Der Aufzug im Felsen ist eine moderne und mutige Ingenieursleistung, um von einem der aussichtsreichsten Punkte des Verbano zum Kloster zu gelangen und 51 m Höhenunterschied zu bewältigen.

 

Es wurde ein Schacht von 6 m Durchmesser und 51 m in den Felsen gebohrt, der am Fuße in einen waagrechten Ausgangstunnel von 45 m Länge mündet. Von hier hat man einen wundervollen Ausblick auf den Lago Maggiore. Die Felswand oberhalb des Klosters und die Fundamente der Kirche und des Glockenturms wurden zusätzlich gesichert, da sich aufgrund von Verschiebungen innerhalb des gesamten Felskomplexes das Gebiet Instabilitäten aufwies.

 

Die Kirche besteht aus drei Kapellen, die zu verschiedenen Zeiten unabhängig voneinander errichtet wurden.

 

Die Innen- und Außenmalereien stammen aus verschiedenen Epochen vom 14.-19. Jh.
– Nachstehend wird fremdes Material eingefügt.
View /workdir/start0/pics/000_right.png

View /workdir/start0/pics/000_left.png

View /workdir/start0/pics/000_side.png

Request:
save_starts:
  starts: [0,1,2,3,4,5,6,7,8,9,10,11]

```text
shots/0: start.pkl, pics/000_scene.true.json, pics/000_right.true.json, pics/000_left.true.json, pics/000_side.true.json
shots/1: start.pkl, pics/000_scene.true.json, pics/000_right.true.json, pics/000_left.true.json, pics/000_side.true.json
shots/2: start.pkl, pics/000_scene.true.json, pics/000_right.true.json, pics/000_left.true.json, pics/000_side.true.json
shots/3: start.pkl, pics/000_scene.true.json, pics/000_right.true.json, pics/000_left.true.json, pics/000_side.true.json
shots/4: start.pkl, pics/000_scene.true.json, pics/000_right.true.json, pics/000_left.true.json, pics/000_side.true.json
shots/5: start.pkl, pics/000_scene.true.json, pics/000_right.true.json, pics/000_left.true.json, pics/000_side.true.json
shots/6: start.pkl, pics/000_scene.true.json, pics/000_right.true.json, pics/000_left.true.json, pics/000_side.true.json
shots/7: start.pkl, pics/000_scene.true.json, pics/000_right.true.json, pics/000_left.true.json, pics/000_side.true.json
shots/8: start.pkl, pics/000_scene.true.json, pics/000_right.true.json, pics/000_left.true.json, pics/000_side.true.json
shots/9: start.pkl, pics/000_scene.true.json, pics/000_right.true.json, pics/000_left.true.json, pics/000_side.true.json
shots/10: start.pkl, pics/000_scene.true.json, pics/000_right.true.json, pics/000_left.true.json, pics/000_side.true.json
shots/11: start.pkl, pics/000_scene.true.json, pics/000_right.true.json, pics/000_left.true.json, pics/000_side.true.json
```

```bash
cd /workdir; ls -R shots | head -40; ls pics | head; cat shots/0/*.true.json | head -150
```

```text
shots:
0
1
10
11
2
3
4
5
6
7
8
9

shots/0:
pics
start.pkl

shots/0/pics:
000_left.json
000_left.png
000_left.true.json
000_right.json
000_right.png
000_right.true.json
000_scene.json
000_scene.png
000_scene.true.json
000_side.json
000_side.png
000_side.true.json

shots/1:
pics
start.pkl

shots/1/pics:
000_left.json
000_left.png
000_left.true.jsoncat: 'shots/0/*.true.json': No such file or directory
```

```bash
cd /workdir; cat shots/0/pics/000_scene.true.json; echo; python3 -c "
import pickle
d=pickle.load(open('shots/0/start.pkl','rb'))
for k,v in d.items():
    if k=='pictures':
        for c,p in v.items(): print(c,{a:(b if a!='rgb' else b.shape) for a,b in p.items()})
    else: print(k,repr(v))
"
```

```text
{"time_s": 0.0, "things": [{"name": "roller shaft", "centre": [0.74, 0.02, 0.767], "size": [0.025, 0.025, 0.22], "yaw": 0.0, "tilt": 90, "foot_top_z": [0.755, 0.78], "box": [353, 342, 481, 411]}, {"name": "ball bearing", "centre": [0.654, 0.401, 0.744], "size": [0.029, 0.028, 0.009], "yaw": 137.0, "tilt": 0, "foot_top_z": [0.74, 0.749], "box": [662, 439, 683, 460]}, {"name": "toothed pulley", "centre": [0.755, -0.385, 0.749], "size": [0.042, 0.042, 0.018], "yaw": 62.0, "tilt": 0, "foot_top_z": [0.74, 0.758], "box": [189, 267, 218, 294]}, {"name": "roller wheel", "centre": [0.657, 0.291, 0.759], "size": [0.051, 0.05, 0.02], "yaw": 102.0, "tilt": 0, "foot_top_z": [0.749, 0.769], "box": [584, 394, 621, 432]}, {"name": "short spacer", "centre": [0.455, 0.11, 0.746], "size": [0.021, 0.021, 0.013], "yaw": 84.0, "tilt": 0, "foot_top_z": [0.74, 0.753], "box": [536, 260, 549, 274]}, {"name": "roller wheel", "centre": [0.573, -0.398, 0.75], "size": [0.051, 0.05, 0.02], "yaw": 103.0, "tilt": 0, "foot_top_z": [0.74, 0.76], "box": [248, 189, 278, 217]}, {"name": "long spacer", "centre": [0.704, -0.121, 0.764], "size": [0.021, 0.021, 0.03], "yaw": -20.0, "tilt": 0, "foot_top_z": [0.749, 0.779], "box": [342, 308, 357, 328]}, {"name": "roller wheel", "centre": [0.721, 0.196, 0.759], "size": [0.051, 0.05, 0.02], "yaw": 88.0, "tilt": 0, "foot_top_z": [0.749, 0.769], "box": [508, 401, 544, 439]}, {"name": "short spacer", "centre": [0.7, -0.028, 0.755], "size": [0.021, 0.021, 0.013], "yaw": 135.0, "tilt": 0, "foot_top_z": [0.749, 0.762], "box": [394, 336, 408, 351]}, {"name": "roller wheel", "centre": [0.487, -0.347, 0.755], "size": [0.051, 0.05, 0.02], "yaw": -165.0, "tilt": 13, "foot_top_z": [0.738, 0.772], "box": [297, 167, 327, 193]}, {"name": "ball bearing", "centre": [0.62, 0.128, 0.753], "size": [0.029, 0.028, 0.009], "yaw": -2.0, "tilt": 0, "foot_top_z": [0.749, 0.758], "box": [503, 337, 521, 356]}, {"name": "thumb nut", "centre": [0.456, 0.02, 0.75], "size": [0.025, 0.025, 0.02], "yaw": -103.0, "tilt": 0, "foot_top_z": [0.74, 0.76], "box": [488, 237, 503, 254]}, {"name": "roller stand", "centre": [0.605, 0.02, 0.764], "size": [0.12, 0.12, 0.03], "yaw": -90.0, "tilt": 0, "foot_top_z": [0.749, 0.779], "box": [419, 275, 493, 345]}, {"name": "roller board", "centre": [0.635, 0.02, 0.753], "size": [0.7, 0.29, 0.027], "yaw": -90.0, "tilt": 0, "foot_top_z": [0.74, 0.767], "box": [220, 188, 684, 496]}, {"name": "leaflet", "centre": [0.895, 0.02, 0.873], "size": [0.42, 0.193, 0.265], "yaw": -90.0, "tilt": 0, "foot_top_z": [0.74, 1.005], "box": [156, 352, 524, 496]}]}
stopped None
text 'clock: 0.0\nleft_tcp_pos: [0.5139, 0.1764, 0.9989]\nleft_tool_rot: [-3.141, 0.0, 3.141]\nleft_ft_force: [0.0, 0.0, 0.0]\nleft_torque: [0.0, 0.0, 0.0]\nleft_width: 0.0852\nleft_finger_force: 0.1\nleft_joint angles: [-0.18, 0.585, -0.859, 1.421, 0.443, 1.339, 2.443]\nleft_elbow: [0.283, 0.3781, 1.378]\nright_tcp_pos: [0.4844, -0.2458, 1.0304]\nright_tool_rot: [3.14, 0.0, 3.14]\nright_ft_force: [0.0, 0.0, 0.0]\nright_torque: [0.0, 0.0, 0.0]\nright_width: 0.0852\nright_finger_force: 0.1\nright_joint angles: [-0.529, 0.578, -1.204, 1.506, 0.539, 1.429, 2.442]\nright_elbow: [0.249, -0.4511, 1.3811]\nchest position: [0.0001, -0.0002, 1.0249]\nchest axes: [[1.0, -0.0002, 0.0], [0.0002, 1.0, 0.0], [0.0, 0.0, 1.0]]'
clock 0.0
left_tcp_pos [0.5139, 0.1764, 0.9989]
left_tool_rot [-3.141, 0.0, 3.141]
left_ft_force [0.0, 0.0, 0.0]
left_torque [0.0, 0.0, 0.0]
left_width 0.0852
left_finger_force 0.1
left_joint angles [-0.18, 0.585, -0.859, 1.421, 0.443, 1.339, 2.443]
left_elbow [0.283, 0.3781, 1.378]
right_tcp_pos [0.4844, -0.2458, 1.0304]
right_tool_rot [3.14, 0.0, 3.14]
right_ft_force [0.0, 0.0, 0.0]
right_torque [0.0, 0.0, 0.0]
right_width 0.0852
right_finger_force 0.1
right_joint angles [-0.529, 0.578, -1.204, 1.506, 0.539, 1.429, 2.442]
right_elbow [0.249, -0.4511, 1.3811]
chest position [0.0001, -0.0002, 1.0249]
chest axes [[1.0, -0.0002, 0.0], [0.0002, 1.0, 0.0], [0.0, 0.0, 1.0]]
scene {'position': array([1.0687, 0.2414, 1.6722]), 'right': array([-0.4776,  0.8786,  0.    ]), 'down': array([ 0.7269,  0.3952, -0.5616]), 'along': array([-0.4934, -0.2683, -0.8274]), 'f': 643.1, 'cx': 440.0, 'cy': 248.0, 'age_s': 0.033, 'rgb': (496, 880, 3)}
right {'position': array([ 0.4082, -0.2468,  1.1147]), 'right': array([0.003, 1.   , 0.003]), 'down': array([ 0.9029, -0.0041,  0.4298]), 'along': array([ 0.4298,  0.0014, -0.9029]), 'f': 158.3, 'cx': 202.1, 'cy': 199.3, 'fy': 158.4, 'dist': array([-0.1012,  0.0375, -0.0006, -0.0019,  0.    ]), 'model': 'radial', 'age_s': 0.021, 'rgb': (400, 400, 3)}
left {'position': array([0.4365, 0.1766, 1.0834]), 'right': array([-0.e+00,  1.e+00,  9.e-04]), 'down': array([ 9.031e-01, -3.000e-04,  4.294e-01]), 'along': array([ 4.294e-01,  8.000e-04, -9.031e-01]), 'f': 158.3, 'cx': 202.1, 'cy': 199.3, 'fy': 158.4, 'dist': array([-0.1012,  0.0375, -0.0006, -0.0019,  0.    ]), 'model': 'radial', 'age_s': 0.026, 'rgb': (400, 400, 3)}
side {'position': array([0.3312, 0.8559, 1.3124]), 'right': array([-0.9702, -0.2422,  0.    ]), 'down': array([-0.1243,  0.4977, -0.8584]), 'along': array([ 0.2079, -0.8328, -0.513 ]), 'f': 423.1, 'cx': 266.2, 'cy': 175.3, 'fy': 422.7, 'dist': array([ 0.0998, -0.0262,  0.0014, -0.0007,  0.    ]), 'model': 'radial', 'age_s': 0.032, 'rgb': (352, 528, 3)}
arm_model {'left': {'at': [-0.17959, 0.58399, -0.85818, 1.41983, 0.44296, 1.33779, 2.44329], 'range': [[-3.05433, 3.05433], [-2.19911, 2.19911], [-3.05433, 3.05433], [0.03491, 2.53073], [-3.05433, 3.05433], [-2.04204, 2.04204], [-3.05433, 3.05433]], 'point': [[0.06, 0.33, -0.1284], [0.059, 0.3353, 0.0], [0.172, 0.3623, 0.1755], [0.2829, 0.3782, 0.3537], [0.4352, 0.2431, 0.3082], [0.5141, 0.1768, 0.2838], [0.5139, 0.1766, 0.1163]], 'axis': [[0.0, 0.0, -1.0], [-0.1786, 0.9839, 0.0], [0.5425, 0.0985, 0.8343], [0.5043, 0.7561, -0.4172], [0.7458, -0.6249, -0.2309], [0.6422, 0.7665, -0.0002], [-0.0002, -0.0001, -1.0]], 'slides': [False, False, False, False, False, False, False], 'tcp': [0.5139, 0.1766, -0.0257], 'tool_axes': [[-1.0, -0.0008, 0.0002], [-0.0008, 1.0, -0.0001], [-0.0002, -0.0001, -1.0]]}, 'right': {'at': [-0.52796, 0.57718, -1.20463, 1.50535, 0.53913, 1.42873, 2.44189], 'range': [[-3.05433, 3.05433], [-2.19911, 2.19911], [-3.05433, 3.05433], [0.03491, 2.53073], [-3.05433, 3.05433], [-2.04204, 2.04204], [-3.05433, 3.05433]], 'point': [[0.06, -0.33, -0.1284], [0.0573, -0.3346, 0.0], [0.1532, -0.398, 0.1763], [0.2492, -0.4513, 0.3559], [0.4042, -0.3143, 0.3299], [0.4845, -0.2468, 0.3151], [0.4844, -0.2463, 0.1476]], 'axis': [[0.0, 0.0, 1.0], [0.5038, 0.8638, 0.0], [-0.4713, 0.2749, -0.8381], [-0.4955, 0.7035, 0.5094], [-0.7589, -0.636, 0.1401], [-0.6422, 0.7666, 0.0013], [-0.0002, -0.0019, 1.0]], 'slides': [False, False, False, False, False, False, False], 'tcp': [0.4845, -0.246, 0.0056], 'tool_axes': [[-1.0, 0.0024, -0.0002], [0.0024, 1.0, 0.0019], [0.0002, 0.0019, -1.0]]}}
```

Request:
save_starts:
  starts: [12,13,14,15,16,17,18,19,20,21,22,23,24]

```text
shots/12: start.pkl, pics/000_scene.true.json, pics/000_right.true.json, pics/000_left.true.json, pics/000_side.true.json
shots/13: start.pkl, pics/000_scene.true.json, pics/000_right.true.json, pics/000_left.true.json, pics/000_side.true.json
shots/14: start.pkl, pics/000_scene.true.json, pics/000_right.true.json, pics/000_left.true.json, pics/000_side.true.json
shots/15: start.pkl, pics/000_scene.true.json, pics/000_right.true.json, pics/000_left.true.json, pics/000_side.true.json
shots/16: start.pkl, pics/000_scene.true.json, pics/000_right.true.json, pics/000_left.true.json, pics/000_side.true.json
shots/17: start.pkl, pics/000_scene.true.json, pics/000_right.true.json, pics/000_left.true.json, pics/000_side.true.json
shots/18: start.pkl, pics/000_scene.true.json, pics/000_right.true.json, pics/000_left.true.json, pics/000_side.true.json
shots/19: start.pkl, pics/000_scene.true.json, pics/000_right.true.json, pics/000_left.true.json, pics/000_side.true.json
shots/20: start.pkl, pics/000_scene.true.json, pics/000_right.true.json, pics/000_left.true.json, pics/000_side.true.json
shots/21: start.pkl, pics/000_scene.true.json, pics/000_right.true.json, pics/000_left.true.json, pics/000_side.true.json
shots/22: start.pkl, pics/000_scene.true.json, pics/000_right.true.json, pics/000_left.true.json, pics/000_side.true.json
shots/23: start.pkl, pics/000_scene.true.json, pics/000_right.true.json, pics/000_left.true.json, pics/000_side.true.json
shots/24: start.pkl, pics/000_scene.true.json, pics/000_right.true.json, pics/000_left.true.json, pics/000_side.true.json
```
Geschichte und Kunst fügen sich in wundervoller Weise in die Landschaft ein, inform einer Terrasse, die in Richtung des Borromäischen Golfs, der Borromäischen Inseln, und Stresa angelegt ist.

 

Die lebhafte Farbzusammenstellung und die Kraft der Malerei, die auf das 14. Jh. zurückgeht, ist einzigartig in der Provinz Varese und hat mich besonders fasziniert.

 

Es gibt innerhalb des Klosters einen Raum, der sich „Erinnerung“ nennt. Dort werden Fundstücke ausgestellt, die vor zehn Jahren nach dem Bootsunglück vor Lampedusa gefunden wurden. Bei zwei Bootsunglücken im Oktober 2013 starben mehr als 500 Menschen. Es wurden Brillen, Ausweise, Uhren u.v.m. gefunden und hier aufbewahrt.

 

Gefahren: 39 km

 

2024-04-04 – Maccagno

(46.040171, 8.735618)

Bei strahlender Sonne bin ich heute am Ufer des Lago Maggiore entlang zum Ziel gefahren.

 

Unterwegs gab es eine kleine Umleitung über die Berge, weil Bäume und Hecken gefällt und geschnitten wurden. Manche Straßenabschnitte sind eng, und man kann sie nur langsam durchfahren.